Detailed and practical MRV procedures should be developed for the national level and individual sectors/fields: energy, industrial processes, agriculture, LULUCF (land use, land-use change, and forestry), and waste. Specifically, given Vietnam’s strength in forest carbon, the MRV system for the forestry sector should be a priority.

  • Bottom-Up Approach for Sectoral MRV

The sectoral MRV system will use a bottom-up approach, less dependent on centralized data collection. This approach also employs IPCC default emission factors, but the total emissions are estimated by identifying emission sources within production facilities in specific sectors and geographic regions. This method enables tracking of fuel consumption and GHG emissions at each emitting facility, reflecting the specific emission characteristics of particular geographic areas. Sectoral MRV systems will guide measurement at the project or sectoral level. A tiered approach also allows for better cross-referencing of GHG data.

  • Developing MRV Frameworks by Ministries and Agencies

Ministries and agencies should establish MRV frameworks in their jurisdictions based on guidelines for NAMAs (Nationally Appropriate Mitigation Actions) funded domestically. This will help management bodies track and assess climate change mitigation efforts and impacts to provide essential information at the national level.

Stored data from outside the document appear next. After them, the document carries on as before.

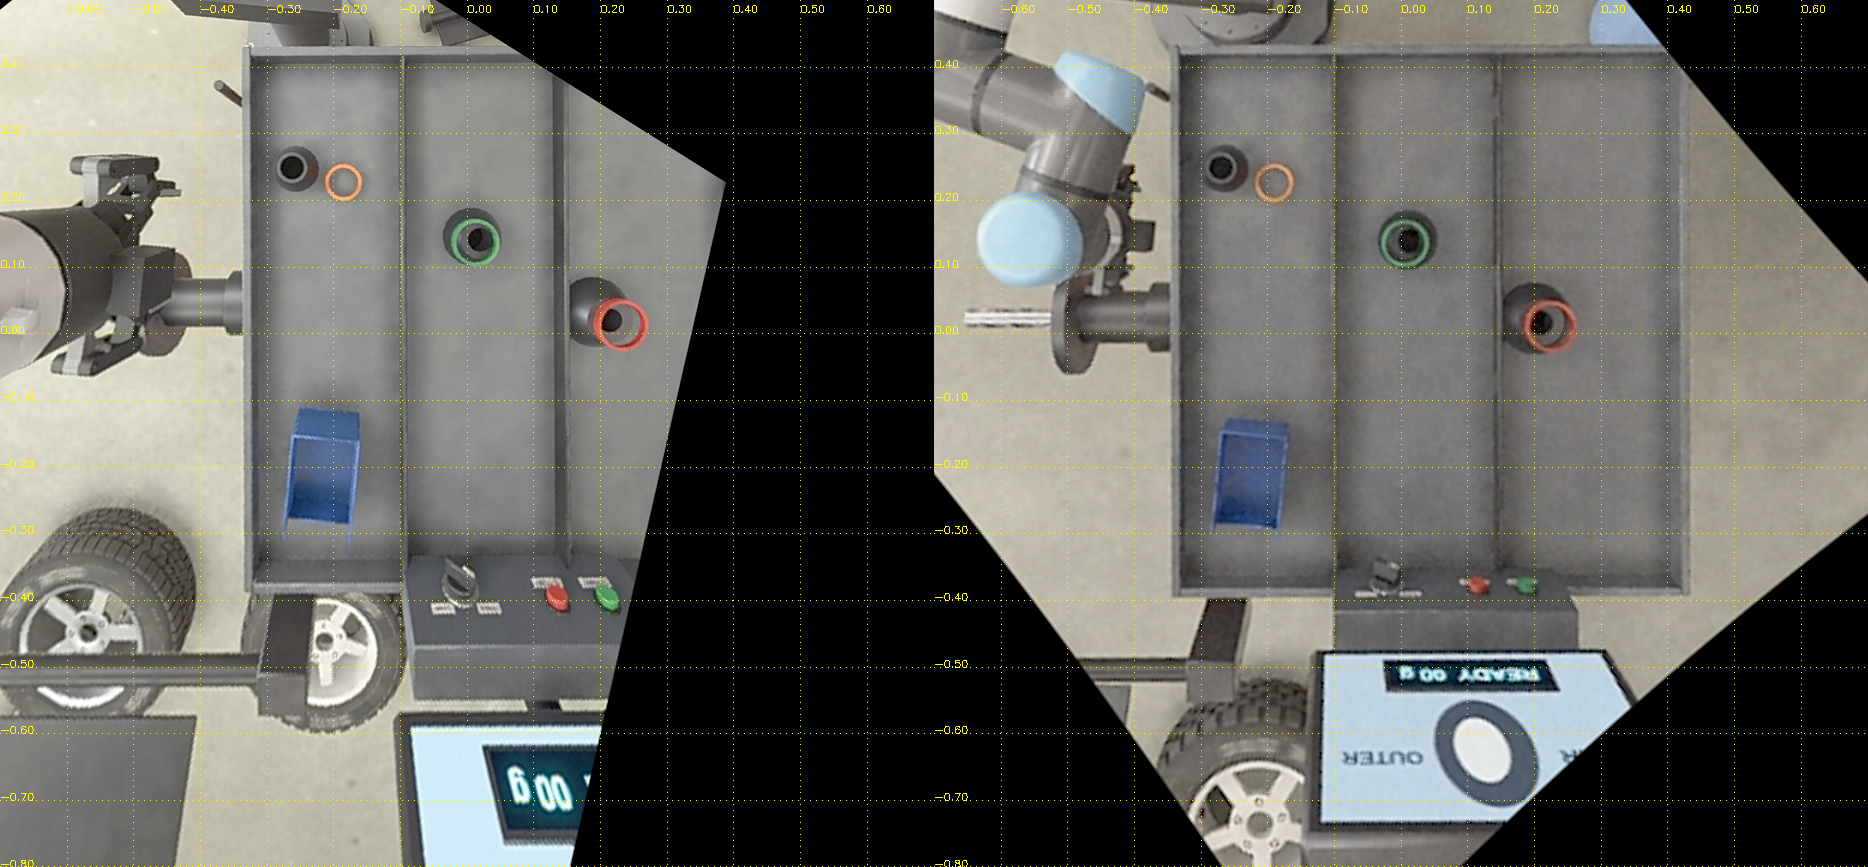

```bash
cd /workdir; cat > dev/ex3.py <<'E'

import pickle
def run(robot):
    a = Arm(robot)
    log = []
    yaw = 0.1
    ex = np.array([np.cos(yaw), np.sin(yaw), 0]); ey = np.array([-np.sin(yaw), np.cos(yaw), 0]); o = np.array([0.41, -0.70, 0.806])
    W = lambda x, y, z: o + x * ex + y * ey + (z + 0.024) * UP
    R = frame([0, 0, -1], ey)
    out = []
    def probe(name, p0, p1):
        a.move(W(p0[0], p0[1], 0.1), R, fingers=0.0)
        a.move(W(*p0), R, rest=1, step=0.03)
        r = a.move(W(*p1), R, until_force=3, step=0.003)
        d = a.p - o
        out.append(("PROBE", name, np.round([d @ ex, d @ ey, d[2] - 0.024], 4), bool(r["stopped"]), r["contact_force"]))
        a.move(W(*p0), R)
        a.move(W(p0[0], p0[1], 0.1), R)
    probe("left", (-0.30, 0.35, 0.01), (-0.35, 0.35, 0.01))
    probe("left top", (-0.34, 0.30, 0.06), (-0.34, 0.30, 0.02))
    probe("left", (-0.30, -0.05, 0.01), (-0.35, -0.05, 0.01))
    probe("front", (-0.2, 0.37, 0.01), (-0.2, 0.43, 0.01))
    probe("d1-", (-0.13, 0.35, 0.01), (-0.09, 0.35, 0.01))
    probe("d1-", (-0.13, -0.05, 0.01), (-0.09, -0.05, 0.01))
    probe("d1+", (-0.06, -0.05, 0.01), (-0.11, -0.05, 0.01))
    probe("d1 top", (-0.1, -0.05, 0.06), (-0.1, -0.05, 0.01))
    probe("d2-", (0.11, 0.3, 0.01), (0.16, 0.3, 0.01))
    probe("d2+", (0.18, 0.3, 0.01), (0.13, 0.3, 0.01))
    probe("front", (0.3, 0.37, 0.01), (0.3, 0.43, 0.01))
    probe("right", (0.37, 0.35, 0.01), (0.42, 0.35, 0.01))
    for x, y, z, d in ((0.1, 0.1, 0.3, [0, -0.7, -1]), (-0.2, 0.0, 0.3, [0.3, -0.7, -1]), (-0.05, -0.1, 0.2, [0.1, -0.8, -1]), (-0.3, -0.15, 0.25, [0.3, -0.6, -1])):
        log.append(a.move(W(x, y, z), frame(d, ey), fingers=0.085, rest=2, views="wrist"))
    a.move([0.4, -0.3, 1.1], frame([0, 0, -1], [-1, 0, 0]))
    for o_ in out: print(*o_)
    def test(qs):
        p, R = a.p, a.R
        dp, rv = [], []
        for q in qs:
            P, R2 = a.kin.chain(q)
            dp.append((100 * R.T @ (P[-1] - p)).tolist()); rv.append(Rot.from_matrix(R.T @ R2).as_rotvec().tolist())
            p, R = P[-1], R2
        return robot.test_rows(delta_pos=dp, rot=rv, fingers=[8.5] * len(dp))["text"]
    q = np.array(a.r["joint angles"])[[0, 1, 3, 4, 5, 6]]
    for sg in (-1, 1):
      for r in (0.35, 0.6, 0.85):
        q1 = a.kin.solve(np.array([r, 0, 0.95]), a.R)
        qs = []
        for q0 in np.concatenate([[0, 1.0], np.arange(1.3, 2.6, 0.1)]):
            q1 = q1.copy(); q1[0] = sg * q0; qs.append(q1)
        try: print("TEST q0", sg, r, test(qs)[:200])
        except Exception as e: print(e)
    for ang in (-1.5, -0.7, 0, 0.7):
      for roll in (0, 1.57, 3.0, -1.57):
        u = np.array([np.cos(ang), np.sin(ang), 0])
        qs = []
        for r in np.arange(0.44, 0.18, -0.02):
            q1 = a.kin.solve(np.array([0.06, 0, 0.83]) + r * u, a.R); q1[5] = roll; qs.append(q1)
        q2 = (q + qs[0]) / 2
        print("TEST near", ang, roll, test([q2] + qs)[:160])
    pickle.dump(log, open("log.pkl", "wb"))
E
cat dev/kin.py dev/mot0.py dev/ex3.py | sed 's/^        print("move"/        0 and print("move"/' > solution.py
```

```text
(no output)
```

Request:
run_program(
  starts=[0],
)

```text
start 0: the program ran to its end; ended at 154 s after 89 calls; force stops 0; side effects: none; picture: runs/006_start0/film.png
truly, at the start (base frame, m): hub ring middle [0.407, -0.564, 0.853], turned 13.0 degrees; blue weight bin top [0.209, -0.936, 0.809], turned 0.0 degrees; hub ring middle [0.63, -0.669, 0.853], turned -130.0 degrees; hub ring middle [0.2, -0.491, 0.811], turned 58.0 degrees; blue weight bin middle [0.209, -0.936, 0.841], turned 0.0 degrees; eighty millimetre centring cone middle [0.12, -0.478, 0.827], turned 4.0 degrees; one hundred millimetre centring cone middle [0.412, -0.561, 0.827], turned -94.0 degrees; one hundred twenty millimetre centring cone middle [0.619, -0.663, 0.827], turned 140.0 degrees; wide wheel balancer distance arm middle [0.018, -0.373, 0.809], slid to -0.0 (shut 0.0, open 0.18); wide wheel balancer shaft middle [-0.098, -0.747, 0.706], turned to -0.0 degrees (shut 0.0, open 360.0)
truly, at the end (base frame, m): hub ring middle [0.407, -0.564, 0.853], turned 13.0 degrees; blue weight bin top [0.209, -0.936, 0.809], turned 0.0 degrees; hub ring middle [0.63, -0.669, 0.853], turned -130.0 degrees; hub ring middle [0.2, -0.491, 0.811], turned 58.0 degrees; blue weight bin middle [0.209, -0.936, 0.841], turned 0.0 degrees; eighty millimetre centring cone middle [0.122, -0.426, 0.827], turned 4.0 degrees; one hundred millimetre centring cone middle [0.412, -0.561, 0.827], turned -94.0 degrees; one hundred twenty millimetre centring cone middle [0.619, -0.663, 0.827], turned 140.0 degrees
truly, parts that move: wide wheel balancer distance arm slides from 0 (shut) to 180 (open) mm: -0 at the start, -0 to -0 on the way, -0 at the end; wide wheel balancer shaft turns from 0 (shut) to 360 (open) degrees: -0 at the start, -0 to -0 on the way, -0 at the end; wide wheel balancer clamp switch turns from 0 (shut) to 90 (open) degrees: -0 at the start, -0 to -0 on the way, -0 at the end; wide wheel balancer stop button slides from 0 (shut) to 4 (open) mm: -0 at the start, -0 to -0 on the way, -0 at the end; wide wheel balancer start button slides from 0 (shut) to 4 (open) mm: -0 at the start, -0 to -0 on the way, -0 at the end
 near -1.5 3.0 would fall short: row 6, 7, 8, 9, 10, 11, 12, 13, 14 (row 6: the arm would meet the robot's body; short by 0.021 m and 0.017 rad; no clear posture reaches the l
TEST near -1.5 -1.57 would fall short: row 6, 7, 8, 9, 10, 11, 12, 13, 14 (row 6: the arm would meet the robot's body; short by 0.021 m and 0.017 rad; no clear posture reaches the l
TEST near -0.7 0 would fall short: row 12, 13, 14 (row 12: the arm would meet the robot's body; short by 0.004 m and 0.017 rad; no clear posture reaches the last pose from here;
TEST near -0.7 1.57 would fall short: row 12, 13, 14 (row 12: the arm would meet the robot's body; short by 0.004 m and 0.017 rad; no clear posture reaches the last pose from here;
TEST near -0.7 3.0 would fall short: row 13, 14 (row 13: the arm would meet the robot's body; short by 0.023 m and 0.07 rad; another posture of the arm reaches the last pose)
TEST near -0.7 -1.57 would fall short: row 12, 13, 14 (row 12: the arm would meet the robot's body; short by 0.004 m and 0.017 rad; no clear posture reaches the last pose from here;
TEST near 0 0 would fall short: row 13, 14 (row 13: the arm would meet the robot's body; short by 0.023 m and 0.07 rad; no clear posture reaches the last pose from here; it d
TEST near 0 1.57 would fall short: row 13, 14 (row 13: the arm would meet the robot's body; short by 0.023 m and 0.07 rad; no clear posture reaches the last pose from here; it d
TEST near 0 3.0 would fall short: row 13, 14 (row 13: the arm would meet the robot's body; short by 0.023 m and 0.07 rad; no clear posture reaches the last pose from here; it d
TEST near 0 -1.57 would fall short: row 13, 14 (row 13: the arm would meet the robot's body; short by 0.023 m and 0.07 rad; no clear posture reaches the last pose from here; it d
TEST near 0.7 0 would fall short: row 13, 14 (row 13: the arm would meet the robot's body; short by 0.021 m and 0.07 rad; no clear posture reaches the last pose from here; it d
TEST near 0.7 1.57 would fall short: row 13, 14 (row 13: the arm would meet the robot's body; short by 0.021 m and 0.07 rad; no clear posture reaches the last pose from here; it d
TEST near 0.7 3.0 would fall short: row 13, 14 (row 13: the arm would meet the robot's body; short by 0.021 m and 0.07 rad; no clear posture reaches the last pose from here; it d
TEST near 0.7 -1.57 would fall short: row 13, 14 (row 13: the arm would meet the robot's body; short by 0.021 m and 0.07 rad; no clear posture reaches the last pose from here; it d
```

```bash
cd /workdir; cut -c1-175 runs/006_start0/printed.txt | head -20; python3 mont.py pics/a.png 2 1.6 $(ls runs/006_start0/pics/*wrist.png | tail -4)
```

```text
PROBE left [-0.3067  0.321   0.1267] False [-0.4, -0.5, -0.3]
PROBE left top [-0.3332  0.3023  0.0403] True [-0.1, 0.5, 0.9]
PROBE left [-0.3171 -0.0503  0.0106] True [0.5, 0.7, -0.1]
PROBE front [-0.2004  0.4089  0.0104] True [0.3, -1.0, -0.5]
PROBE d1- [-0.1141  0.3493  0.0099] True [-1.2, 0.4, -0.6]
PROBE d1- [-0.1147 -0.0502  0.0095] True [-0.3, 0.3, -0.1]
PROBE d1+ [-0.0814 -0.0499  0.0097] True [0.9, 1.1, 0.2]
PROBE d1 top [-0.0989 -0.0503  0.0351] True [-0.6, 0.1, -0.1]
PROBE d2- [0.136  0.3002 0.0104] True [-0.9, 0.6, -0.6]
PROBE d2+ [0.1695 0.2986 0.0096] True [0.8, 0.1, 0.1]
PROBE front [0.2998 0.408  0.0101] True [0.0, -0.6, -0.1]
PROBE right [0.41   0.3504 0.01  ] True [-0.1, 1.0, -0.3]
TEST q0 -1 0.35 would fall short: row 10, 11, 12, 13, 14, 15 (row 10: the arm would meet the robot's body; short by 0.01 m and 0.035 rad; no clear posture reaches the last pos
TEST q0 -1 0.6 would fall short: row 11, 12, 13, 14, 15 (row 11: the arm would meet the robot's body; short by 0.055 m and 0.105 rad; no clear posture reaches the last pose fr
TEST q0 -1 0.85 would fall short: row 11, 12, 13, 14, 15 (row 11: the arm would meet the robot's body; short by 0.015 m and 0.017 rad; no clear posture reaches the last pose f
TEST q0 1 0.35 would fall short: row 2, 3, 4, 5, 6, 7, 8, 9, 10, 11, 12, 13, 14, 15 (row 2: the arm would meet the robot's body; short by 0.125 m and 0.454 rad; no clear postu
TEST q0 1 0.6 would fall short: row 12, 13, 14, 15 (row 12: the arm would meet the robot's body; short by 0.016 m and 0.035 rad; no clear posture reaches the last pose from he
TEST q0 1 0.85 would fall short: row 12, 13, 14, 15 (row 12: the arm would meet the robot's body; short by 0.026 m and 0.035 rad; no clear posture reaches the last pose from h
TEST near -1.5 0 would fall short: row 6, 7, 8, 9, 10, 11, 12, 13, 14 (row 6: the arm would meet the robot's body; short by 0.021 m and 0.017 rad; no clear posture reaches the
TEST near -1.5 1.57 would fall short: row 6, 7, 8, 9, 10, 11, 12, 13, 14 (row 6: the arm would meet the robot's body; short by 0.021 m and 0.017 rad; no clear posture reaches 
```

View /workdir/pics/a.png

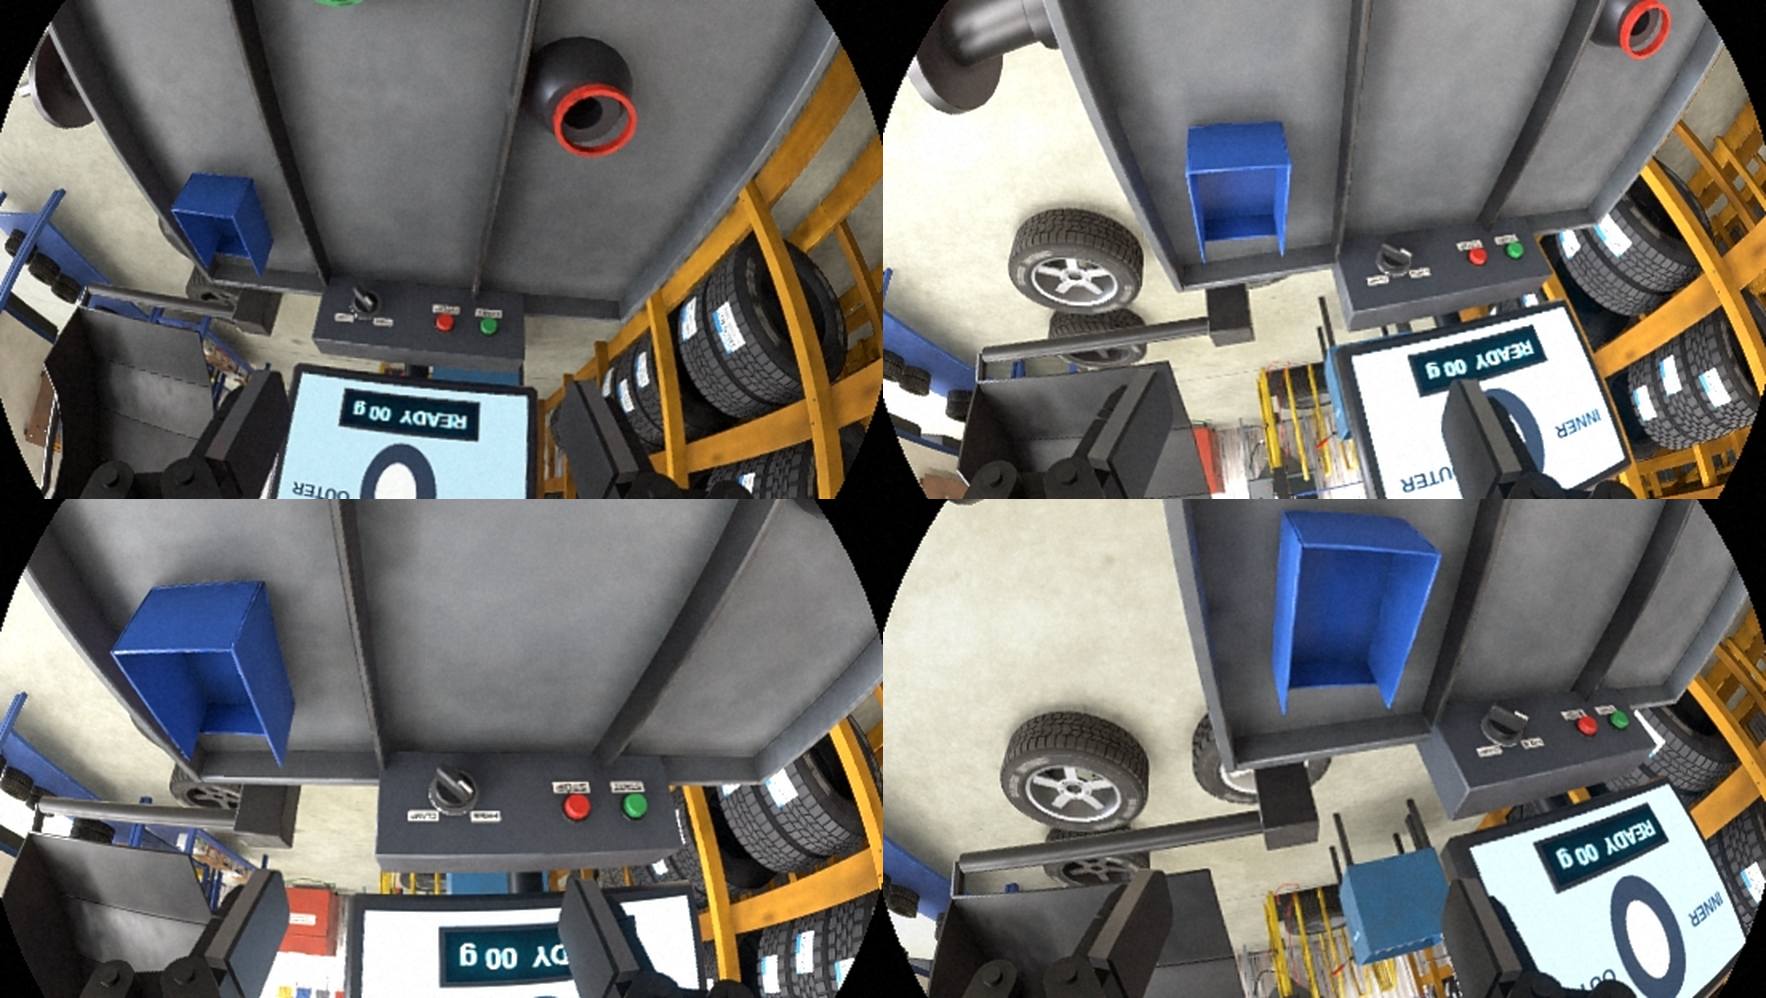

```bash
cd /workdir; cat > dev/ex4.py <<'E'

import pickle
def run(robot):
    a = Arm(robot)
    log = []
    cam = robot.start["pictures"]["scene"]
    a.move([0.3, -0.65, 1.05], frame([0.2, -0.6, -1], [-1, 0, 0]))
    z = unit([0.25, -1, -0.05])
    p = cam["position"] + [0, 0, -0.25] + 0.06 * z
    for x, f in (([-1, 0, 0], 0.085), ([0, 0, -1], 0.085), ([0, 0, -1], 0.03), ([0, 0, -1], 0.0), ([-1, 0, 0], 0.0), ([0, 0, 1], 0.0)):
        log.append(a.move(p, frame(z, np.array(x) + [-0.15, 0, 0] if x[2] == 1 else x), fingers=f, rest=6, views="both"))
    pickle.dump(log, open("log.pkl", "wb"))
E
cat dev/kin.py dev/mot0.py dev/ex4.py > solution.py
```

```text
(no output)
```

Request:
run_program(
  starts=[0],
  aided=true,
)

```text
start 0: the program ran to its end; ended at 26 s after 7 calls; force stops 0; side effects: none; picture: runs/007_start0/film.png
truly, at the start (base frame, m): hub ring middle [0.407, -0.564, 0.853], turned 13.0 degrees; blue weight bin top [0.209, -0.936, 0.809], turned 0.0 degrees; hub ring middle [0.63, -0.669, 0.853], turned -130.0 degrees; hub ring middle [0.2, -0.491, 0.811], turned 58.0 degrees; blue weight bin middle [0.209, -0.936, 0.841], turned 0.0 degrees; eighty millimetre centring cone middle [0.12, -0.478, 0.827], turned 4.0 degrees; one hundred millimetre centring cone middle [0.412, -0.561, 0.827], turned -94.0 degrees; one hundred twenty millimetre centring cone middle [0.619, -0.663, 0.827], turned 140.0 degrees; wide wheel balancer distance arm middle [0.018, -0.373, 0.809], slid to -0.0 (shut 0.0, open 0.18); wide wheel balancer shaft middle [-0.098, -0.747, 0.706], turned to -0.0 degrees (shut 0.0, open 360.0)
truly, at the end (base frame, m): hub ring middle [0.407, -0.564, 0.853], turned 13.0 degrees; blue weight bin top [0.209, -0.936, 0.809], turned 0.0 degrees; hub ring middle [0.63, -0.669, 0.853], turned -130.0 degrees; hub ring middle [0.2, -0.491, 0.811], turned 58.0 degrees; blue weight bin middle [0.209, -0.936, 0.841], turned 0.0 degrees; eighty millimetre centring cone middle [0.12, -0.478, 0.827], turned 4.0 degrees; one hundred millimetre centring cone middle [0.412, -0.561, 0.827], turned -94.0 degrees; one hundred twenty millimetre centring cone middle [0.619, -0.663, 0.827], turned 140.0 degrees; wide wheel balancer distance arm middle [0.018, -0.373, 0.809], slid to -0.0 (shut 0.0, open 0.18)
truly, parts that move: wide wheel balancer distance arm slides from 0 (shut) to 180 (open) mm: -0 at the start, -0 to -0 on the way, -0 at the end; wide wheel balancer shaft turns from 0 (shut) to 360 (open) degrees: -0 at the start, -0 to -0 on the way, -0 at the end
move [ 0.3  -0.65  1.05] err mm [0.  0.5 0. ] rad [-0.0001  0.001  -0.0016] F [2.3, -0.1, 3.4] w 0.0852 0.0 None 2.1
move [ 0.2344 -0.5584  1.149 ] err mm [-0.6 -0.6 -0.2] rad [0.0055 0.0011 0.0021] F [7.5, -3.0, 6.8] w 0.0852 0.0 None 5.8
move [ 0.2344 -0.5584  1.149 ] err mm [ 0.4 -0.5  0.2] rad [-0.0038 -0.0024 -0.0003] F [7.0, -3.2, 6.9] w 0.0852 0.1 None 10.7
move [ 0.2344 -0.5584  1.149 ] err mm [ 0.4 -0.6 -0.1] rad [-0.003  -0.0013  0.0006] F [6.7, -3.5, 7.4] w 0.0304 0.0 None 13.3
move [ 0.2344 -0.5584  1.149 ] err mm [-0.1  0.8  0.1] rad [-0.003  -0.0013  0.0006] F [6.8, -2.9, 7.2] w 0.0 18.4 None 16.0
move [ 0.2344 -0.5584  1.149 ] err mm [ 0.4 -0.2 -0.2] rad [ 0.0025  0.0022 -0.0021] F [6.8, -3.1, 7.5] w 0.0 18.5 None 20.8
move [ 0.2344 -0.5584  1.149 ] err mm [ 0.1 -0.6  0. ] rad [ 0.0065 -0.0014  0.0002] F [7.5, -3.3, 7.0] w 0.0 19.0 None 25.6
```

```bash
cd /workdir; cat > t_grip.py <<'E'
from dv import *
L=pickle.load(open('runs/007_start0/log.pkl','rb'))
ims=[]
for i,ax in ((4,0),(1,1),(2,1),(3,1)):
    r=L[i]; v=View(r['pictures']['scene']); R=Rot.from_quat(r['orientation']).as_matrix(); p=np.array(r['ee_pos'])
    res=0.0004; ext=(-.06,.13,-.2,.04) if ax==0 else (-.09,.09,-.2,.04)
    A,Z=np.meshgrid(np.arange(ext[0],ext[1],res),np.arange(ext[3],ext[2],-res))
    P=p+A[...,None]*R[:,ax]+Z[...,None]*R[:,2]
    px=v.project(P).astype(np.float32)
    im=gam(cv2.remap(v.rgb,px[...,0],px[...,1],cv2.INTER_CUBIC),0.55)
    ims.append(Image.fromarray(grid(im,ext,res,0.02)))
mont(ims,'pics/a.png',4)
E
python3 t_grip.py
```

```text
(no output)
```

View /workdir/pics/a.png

The national MRV system will serve as the central national authority responsible for compiling international reports. Ministries and sectors should develop organizational structures based on the scope and scale of GHG mitigation actions within their respective fields. However, this solution does not fully address the technical expertise of personnel or the coordination and distribution of national resources.

 

 

[1] Mai Kim Lien et al. (2020). Carbon credit trading market: International experience and policies for Vietnam. Journal of Hydrometeorology, No. 719, pp. 76 – 86

[2] Decision No. 896/QD-TTg of the Prime Minister on Approval of the National Strategy on Climate Change for the period up to 2050

[3] Yingying Zeng, Stefan E. Weishaar, Oscar Couwenberg. (2016). Absolute vs. Intensity-based Caps for Carbon Emissions Target Setting: An Obstacle to Linking the EU ETS to a Chinese National ETS?. page. 11. Access at: https://ceepr.mit.edu/wp-content/uploads/2021/09/2016-008.pdf

[4] IEA. (2020). Implementing Effective Emissions Trading Systems: Lessons from international experiences. page. 25. Access at: https://www.iea.org/reports/implementing

[5] Hepburn, C., Grubb, M., Neuhoff, K., Matthes, F. C., & Tse, M. (2006). Auctioning of EU ETS phase II allowances: how and why? Climate Policy, 6(1), page. 137–160. https://doi.org/10.3763/cpol.2006.0608.

[6] Yvonne Pang et al. MRV measurement, reporting, verification – How to build national MRV systems. GIZ, 45. Access at: https://transparency-partnership.net/system/files/document/mrv-tool-4-2.pptx__0.pdf

[7] Pham Thanh Long et al. (2019). Developing a monitoring, reporting and verification (MRV) process for national-level climate change adaptation activities in Vietnam. Journal of Hydrometeorology, No. 707, page. 25het

[8] Tran Do Bao Trung, Tran Do Bao My. (2021). Calculating the potential for greenhouse gas emission reduction and evaluating the co-benefits of carbon credits of greenhouse gas emission reduction solutions in the public transport sector in Hanoi. Journal of Climate Change Science, No. 20, page. 2.